参考:法人の月額の「厚生年金保険料」と「健康保険料」の合計額
厚生年金保険料 健康保険料
給料 年金 本人負担 本人+会社合計 健保 本人負担 本人+会社合計
20万円 17,000円 34,000円 10,000円 20,000円
30万円 26,000円 52,000円 15,000円 30,000円
40万円 35,000円 70,000円 20,500円 41,000円
(平成26年6月調査)

 社会保険(厚生年金・健康保険)の正確な「(都道府県別)保険料額」をお知りになりたい方は、全国健康保険協会の「保険料額表」をご覧ください。


  4.国民年金は低負担。 しかし・・・  

 前項にも記載しましたが、個人事業の場合、国民年金保険料は年間約18万円で済みます。一方、法人化(会社を設立)して厚生年金保険料を支払った場合、月給30万円なら年間合計で60万円個人負担額は年間30万円)かかります。厚生年金の保険料は、国民年金と比べると「高いなぁ~」という気がしますね。

 しかし、みなさんご存知の通り、この金額の差額は「老後の年金受取額に直接ハネ返ってくる」ものとなります。国民年金保険料のみを20歳~60歳まで払い続けた場合、65歳から受け取るとすると、年間で79万円弱しか受け取れません。月額に換算すると約6万5千円です。こんな少額では、老後を生き抜くのに苦労することが予想されます(ただし、毎月400円の付加保険料<付加年金>をプラスすれば、40年後には年 96,000円 がプラスされます<200円×加入月数=96,000円>。月換算で8,000円プラス。国民年金加入者の方は、付加年金にご加入されることを是非おすすめします。詳細はこちら

 ちょっと生々しい話ですが、
①高齢者になった時にアパートを借りていれば、(今の物価水準が続いていたとしても)家賃月額 3~5万円の出費、
②所有マンションだったとしても、管理費+修繕積立金で月額2万~4万円&固定資産税が年10万円以上の出費、
③持ち家であれば、固定資産税で年20~50万円もの出費があり、「無条件」で消えてなくなります。
7万円ちょっとの年金から、これらを差し引き、更に電気・ガス・水道代を差し引くと、食費や通院代のお金もわずかしか出てきません(生活保護を受けるとなると、単身の高齢者で約6万、高齢者の夫婦世帯で9万円ちょっと(いずれも地方都市の生活保護費のケース)まで差額分の支給を受けられるものの、自動車の保有や預貯金・ブランド品などは持つことが許されないばかりか、健康であれば老後も働くことを当然要求されます)。これが、国民年金(個人事業主)の現実なんです。

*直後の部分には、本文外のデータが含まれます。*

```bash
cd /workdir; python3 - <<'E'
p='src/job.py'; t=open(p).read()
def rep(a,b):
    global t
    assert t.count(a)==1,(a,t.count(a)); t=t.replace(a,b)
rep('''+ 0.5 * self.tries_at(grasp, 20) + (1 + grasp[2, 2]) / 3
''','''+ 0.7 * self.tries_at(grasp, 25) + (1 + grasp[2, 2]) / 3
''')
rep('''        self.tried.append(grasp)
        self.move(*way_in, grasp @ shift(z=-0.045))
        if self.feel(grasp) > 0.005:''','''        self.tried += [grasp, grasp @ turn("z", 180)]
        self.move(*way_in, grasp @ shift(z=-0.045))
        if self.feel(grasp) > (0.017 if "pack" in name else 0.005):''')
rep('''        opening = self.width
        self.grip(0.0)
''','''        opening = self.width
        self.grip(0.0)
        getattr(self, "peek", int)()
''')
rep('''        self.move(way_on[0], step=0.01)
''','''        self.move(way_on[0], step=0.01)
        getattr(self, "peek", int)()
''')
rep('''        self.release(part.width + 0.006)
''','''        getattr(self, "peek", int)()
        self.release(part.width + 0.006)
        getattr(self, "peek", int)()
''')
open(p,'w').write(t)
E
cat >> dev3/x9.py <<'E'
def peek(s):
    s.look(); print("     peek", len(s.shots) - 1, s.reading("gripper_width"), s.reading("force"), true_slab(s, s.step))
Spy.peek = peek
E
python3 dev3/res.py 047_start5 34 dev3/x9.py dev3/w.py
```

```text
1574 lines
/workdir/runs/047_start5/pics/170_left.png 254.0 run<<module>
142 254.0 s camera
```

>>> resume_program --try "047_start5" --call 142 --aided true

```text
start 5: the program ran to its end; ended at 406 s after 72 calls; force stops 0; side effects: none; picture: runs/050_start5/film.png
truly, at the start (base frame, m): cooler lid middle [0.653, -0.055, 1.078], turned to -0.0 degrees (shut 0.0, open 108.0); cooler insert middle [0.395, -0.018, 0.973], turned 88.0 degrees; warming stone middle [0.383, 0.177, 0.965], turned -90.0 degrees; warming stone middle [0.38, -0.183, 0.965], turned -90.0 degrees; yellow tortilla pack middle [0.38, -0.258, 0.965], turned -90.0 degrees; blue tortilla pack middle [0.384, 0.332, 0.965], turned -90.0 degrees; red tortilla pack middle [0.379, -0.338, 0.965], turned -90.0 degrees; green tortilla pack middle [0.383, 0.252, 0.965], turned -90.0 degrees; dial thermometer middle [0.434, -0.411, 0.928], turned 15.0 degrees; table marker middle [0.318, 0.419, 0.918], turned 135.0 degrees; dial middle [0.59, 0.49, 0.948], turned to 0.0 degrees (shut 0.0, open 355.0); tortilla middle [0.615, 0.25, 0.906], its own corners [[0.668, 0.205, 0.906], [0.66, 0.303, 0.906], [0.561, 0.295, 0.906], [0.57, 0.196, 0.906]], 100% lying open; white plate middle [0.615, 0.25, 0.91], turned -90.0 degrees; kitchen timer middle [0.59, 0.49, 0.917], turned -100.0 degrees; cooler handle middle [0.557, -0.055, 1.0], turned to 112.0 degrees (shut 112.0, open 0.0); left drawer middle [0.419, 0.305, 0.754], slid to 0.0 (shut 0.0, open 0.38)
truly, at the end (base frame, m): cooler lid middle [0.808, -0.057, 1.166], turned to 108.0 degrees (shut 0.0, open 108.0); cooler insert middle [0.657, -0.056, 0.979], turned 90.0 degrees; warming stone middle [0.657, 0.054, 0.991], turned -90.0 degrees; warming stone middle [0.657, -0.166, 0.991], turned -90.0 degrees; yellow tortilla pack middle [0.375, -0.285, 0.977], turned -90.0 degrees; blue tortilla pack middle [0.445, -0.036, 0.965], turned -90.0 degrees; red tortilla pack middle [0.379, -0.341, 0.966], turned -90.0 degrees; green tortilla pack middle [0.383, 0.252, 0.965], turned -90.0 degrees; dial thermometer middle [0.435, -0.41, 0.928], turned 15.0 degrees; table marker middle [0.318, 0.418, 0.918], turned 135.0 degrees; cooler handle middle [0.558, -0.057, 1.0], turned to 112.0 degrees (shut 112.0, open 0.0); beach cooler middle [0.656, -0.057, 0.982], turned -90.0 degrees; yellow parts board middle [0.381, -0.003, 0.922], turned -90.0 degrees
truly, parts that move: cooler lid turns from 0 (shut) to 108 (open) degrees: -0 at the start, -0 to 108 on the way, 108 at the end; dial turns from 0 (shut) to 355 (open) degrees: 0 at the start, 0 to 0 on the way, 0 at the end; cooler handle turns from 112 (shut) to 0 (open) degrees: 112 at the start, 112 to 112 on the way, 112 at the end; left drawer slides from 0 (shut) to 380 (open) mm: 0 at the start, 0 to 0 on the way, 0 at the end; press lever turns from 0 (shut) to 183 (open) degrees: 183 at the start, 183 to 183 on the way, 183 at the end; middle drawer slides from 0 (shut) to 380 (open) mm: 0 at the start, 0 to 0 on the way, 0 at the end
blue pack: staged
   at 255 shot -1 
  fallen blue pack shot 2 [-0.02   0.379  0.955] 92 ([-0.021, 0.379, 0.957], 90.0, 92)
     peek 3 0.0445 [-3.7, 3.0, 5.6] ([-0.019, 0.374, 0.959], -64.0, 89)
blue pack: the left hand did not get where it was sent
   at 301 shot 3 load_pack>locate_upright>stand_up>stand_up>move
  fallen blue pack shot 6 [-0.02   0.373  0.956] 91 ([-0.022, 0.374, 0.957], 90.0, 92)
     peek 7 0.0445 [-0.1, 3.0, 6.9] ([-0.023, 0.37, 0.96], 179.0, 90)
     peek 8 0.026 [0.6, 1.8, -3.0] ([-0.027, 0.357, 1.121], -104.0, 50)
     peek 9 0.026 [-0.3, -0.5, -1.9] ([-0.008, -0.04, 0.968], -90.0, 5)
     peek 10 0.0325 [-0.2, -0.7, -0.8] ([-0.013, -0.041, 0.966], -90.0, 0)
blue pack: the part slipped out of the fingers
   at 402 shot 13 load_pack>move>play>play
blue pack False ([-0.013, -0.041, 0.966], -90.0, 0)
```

 悲観的なお話が続いてしまいましたが、・・・実際には、当サイトをご覧いただいている大半の方がサラリーマンを経験されていらっしゃる(一定期間、厚生年金保険料を支払っていた)でしょうから、厚生年金の上乗せ分を足せば、確実に8万円以上の金額は受け取れることと思います(もちろん、夫婦世帯なら単純に「 ×2倍 」以上の金額ですね)。とはいえ、将来的に国民年金の加入期間が長くなれば長くなるほど、年金の受取額は相対的に下がっていきますので、独立・起業を検討される場合は、このような「人生設計」の部分も含め、よーーく考えてからスタートされるといいですね。